Tras 15 ediciones, la UEFA ha decidido este histórico martes aplazar la celebración de la Eurocopa hasta 2021, así como finalizar sus competiciones de clubes, Liga de Campeones, masculina y femenina, y Liga Europa, cuando la pandemia del coronavirus permita su reanudación, si es que ello es posible a lo largo de este curso marcado por el pánico incertidumbre. Esta última medida también será aplicada a las competiciones nacionales, tal y como pretendían los clubes y las ligas profesionales.

Para el aplazamiento de la Eurocopa, la primera de la historia en 12 sedes y con 24 países, la UEFA ha de solicitar permiso a la FIFA y ponerse de acuerdo con ella, ya que para ese mismo verano estaba prevista la puesta en marcha de un nuevo Mundial de Clubes con 24 equipos. En principio, Gianni Infantino, máximo rector del fútbol internacional, evitará entrar en disputas con el esloveno Aleksander Ceferin, mandamás del deporte rey en el viejo continente. Todo apunta a que ese Mundialito se trasladará a diciembre.

La decisión, tomada desde Nyon por Ceferin tras celebrar una conferencia telemática con las 55 federaciones que lo componen, pretende evitar el descalabro económico que hubiera supuesto la suspensión tanto de la Eurocopa, prevista del 12 de junio al 12 de julio en 12 países distintos, entre ellos España con su sede de San Mamés en Bilbnao, como los grandes torneos de clubes.

Tanto la UEFA, cuyas reservas financieras se calculan en torno a 574 millones que en las condiciones actuales se antojaban insuficientes, como los clubes, las federaciones y el sindicato de futbolistas (Fifpro) contemplan con horror la finalización prematura de los campeonatos. La falta de cobertura por parte de los seguros, al tratarse de una causa de fuerza mayor, convertiría el problema en casi irresoluble desde el punto de vista financiero.

En la pasada Eurocopa 2016, organizada en Francia, la UEFA anunció una cifra de negocio total de 1.920 millones de euros, incluyendo todos los conceptos de ingresos (derechos de televisión, entradas...). Además, los ingresos brutos comerciales de las últimas ediciones de la Champions, la Liga Europa y la Supercopa continetal se estimaron en unos 3.250 millones de euros.

De ellos, según datos oficiales del organismo europeo, 295 millones se reservaron para cubrir los gastos de organización relativos a las competiciones, y el 7% (227,5 millones) para los pagos de solidaridad. De los ingresos netos resultantes de 2.730 millones de euros, el 6,5% se reservó para el fútbol europeo y se mantendrá en la UEFA, y el 93,5% restante se distribuyó entre los clubes participantes.

El presidente de LaLiga española, Javier Tebas, ya puso de manifesto el domingo que la suspensión definitiva del campeonato le supondría unas pérdidas de 638 millones de euros.
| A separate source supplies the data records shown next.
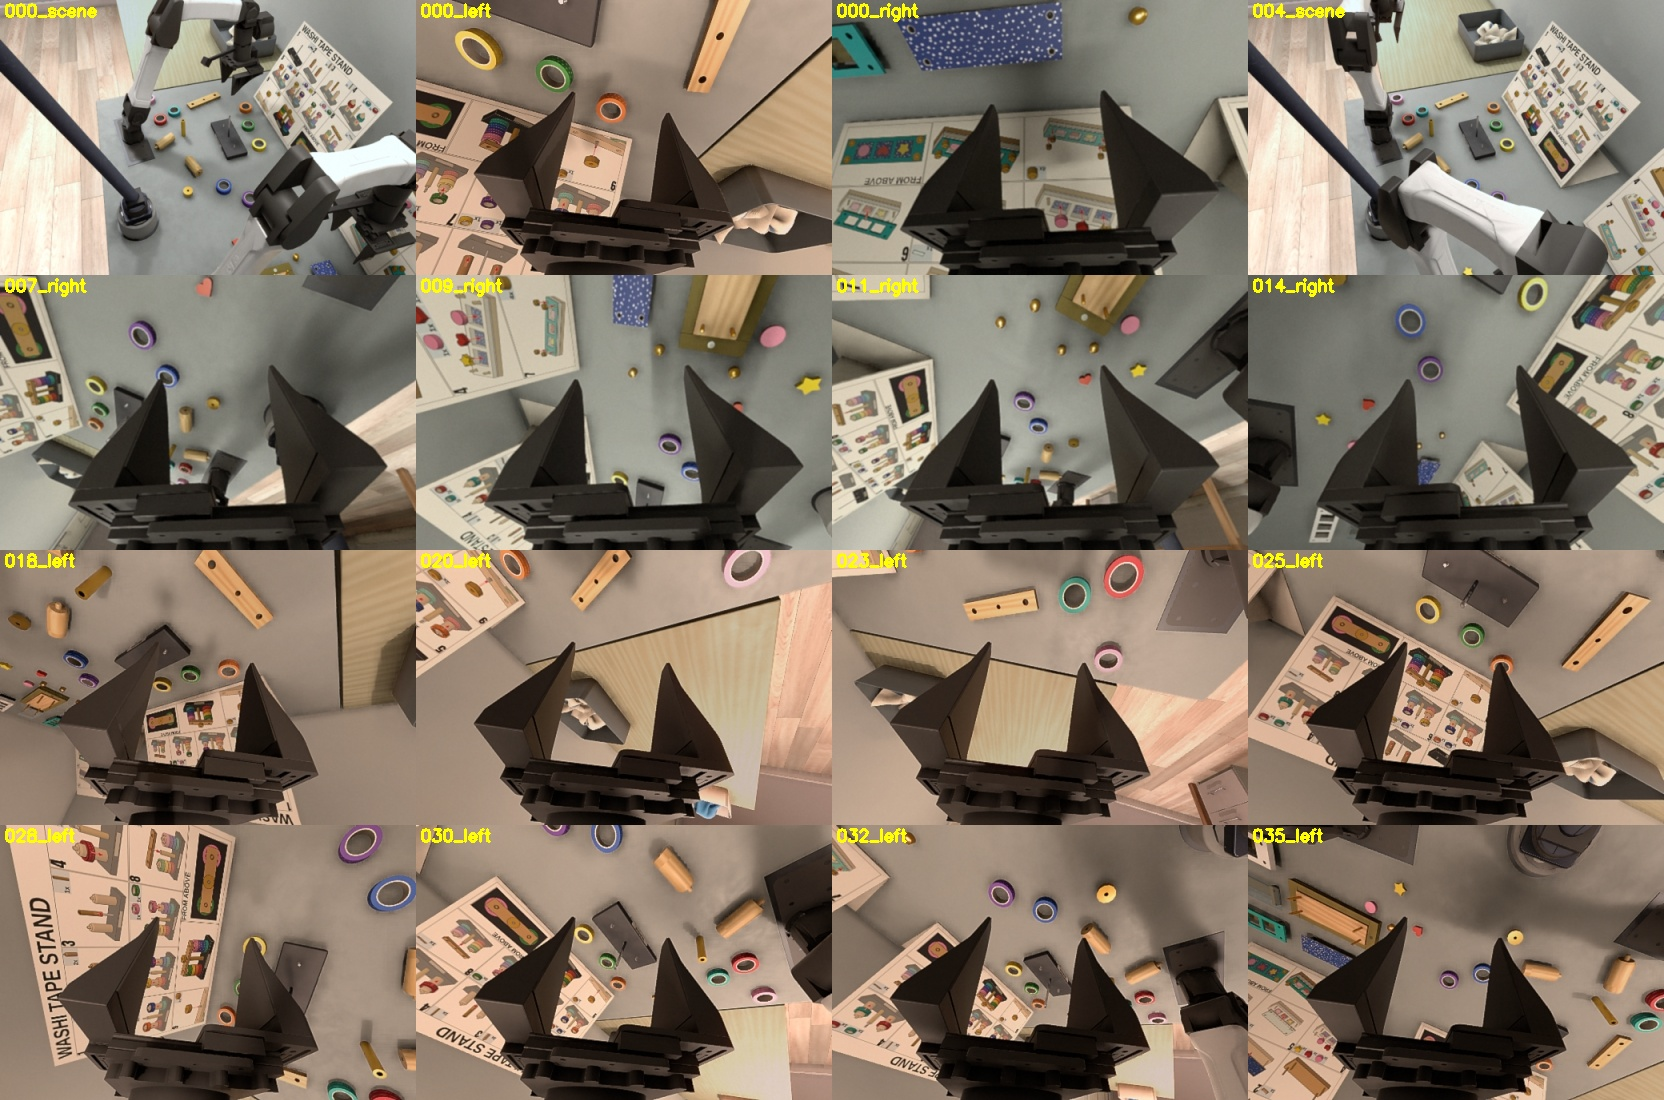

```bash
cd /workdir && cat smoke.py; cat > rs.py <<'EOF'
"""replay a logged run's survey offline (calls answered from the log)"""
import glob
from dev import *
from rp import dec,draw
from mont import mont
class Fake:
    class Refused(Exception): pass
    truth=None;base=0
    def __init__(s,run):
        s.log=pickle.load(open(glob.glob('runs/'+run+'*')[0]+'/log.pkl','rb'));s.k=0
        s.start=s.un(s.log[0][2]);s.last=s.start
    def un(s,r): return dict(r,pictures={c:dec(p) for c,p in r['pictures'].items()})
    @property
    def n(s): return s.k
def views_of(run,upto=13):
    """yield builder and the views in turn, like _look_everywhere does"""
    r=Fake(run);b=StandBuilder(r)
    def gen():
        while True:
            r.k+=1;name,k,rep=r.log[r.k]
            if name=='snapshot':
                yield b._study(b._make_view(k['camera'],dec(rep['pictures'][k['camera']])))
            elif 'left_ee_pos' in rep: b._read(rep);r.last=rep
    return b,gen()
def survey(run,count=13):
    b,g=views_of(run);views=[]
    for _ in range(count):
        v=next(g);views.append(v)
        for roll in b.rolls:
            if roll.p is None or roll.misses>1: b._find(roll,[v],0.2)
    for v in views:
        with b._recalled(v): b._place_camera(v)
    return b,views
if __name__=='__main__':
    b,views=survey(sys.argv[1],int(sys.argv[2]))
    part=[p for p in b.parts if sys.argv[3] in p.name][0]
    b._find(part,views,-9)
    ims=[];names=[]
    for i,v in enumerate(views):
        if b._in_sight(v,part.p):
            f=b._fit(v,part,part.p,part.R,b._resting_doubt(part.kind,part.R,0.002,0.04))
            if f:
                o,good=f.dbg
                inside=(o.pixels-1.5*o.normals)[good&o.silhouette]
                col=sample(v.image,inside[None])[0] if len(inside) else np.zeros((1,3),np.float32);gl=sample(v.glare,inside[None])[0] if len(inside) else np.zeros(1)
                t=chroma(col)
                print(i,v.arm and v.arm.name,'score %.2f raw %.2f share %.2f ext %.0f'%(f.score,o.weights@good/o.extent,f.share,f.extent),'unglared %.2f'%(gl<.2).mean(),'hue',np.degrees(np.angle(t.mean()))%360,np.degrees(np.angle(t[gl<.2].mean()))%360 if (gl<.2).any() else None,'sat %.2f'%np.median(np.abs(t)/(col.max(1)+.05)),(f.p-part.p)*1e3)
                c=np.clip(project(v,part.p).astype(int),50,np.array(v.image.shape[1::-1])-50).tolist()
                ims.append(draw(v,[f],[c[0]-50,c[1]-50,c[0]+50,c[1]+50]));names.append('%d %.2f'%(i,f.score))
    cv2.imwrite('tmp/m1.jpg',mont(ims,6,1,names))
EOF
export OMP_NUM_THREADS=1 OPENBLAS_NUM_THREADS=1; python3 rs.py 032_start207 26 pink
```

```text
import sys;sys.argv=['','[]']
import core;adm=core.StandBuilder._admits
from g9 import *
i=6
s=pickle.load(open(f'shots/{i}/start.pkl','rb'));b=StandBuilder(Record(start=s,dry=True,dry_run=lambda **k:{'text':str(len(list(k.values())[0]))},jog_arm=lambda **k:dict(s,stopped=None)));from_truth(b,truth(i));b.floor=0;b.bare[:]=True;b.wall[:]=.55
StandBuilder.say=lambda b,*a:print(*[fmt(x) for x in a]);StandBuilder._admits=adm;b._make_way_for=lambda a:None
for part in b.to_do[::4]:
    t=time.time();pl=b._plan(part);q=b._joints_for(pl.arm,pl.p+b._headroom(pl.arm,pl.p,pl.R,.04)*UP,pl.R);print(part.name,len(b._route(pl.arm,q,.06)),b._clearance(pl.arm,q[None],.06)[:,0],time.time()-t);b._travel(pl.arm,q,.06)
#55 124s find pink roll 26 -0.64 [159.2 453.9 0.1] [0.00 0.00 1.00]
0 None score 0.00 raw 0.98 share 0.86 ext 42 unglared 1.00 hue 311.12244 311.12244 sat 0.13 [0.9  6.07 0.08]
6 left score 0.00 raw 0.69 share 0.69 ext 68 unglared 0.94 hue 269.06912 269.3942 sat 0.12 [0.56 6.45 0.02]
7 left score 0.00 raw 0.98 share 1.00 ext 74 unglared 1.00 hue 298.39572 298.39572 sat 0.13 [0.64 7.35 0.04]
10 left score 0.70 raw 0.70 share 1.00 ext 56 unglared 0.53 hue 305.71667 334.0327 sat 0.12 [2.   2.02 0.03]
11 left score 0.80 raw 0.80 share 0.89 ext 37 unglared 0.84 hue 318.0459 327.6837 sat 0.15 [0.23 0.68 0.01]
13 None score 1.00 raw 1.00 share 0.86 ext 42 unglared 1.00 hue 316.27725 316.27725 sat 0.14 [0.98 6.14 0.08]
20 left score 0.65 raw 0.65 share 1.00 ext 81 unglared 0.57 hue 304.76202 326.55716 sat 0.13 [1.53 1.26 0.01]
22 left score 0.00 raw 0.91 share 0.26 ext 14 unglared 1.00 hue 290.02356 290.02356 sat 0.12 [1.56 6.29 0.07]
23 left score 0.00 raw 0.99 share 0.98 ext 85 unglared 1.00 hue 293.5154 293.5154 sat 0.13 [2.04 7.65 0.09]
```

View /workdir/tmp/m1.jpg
En Italia, la cifra supera los 1.000 millones. Parecido ocuriría con la Bundesliga y no digamos ya con la Premier, muy por delante en lo económico del resto de torneos de la regularidad.

Con las medidas de confinamiento en los países y el creciente cierre de fronteras, «la UEFA no tenía elección, estaba obligada a aplazar la Eurocopa o la Liga de Campeones», afirmó una personalidad del fútbol mundial citada la por la agencia AFP.

Pero paradójicamente, su aspecto multinacional facilita el escenario de un aplazamiento, sin estigmatizar diplomáticamente a un único país anfitrión que haya realizado una gran inversión. «Eso me parece más sencillo», avanzó, por su parte, Raffaele Poli, director del Observatorio del fútbol en el Centros Internacional de estudios del Deporte (CIES) de Neuchâtel (Suiza). El seleccionador italiano Roberto Mancini comparte la opinión del presidente de su federación, Gabriele Gravina, que propuso «aplazar la Eurocopa».